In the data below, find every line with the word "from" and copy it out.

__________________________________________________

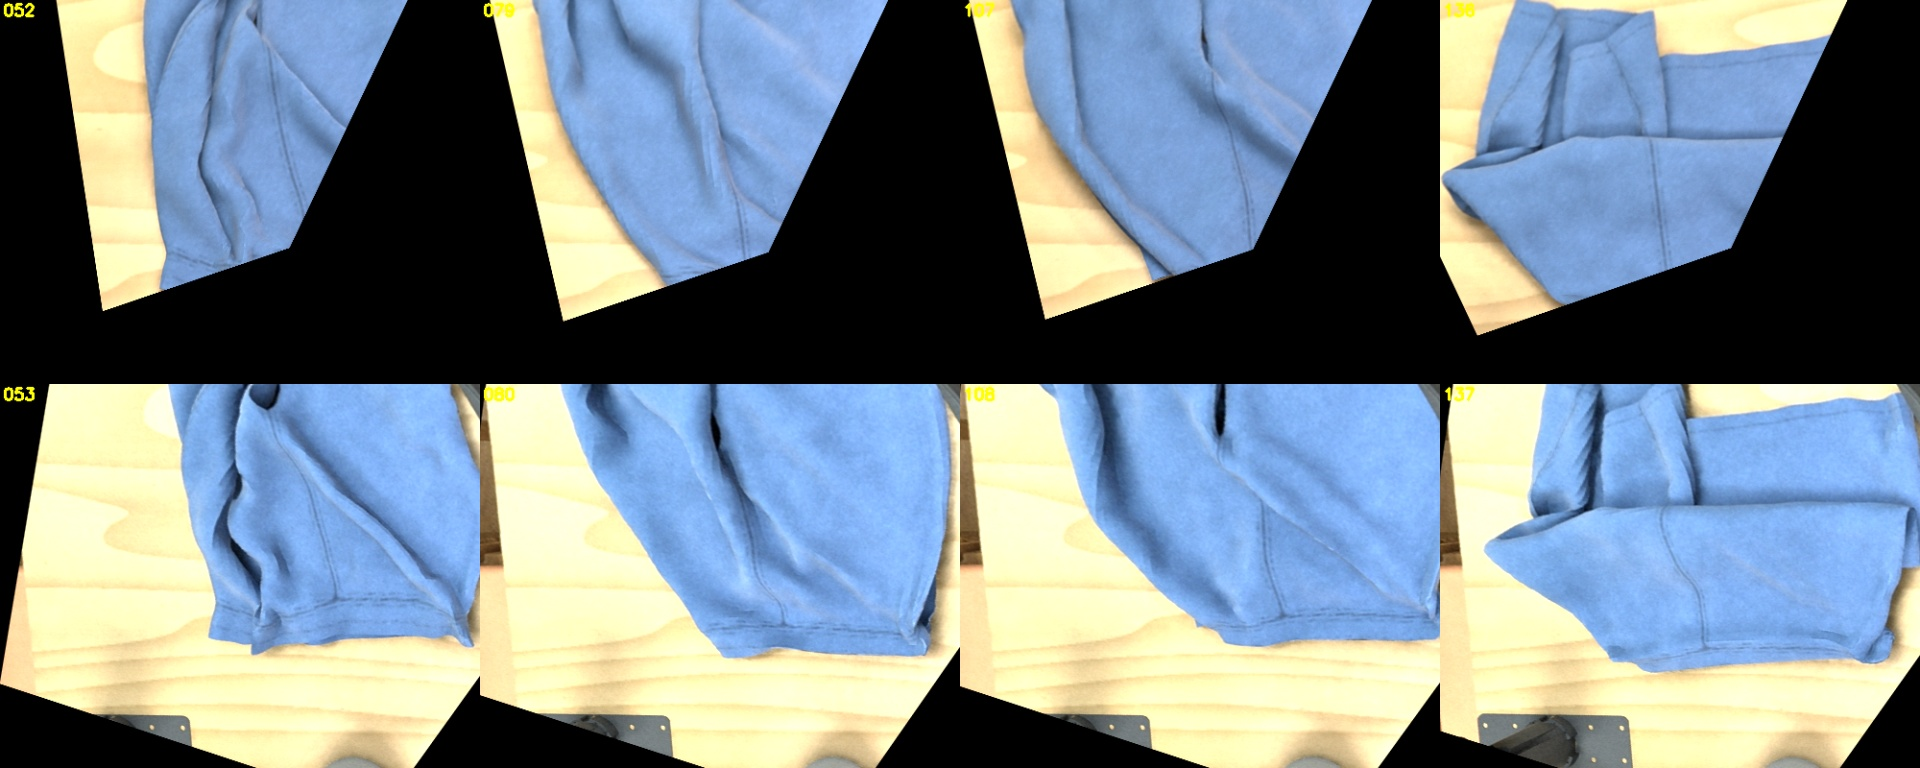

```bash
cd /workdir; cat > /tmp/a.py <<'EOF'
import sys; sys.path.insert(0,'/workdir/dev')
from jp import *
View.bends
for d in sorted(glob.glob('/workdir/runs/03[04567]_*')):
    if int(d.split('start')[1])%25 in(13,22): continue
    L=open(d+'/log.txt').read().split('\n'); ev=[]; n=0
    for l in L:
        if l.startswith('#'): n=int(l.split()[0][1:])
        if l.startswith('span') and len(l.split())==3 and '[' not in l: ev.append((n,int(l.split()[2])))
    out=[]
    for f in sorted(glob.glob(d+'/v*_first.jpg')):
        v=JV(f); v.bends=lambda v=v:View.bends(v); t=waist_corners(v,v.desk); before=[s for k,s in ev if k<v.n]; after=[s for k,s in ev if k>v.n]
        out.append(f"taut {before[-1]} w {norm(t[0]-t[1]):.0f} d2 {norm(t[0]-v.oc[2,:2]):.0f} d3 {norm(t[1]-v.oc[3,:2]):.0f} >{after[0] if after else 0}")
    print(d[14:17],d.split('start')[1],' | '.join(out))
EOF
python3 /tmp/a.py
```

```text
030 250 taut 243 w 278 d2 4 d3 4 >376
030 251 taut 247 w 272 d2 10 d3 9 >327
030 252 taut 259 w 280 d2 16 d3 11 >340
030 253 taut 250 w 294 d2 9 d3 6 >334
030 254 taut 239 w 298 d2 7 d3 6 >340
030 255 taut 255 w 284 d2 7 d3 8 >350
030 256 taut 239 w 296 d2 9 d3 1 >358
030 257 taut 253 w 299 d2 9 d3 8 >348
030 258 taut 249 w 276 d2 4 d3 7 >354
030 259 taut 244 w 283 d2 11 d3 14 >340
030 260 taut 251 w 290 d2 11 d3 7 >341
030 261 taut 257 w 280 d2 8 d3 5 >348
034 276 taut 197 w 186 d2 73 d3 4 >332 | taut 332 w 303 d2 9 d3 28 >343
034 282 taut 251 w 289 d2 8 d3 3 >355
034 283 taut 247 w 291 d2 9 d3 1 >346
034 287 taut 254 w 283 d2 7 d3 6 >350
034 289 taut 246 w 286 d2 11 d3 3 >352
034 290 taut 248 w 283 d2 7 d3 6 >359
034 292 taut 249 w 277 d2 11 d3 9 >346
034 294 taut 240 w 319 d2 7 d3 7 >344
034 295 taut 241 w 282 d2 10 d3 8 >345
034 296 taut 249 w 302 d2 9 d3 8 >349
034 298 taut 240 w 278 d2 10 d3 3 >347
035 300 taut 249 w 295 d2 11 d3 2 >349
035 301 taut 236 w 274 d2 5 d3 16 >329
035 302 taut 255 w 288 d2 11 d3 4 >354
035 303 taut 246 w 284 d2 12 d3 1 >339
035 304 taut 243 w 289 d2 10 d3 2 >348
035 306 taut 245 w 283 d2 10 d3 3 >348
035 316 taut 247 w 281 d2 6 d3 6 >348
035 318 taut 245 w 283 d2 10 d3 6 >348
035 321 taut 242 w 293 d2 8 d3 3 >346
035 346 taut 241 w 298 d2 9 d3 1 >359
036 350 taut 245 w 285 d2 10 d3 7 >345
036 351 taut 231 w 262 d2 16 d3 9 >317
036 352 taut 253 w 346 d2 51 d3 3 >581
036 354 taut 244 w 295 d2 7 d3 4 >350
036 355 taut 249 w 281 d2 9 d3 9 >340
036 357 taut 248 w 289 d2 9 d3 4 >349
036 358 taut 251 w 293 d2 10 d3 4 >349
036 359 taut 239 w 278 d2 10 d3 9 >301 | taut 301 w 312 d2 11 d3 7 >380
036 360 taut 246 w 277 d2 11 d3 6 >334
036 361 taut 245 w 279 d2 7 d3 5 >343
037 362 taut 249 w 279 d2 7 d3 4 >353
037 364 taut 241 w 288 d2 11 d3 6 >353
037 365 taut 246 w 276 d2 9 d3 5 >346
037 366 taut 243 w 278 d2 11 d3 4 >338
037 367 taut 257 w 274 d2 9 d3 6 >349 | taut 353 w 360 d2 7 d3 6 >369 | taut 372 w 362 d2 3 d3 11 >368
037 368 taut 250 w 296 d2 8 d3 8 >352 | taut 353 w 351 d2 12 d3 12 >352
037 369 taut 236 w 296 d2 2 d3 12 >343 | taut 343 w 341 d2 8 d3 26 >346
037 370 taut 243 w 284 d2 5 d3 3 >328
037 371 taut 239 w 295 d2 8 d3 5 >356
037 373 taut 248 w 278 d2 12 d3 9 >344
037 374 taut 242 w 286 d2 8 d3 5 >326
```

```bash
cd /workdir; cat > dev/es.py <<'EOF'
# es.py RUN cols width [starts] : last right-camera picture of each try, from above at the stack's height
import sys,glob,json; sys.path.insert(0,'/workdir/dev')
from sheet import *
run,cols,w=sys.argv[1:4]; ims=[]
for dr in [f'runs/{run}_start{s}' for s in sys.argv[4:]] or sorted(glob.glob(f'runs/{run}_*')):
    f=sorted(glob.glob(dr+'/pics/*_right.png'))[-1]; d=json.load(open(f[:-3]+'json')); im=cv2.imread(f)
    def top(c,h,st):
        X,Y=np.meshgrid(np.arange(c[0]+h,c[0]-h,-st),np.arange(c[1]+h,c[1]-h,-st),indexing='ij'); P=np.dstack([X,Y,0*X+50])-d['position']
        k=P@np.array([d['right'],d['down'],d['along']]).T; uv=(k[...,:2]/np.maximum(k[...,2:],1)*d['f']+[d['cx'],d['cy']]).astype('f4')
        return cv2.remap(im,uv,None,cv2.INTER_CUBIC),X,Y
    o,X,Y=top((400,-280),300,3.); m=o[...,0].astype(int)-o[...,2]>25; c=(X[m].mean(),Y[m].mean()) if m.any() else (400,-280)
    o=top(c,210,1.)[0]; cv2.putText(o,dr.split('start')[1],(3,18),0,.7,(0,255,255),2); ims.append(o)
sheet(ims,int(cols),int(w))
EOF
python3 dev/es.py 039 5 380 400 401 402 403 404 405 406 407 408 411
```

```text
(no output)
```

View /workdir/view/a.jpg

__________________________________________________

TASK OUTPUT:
from jp import *
# es.py RUN cols width [starts] : last right-camera picture of each try, from above at the stack's height
from sheet import *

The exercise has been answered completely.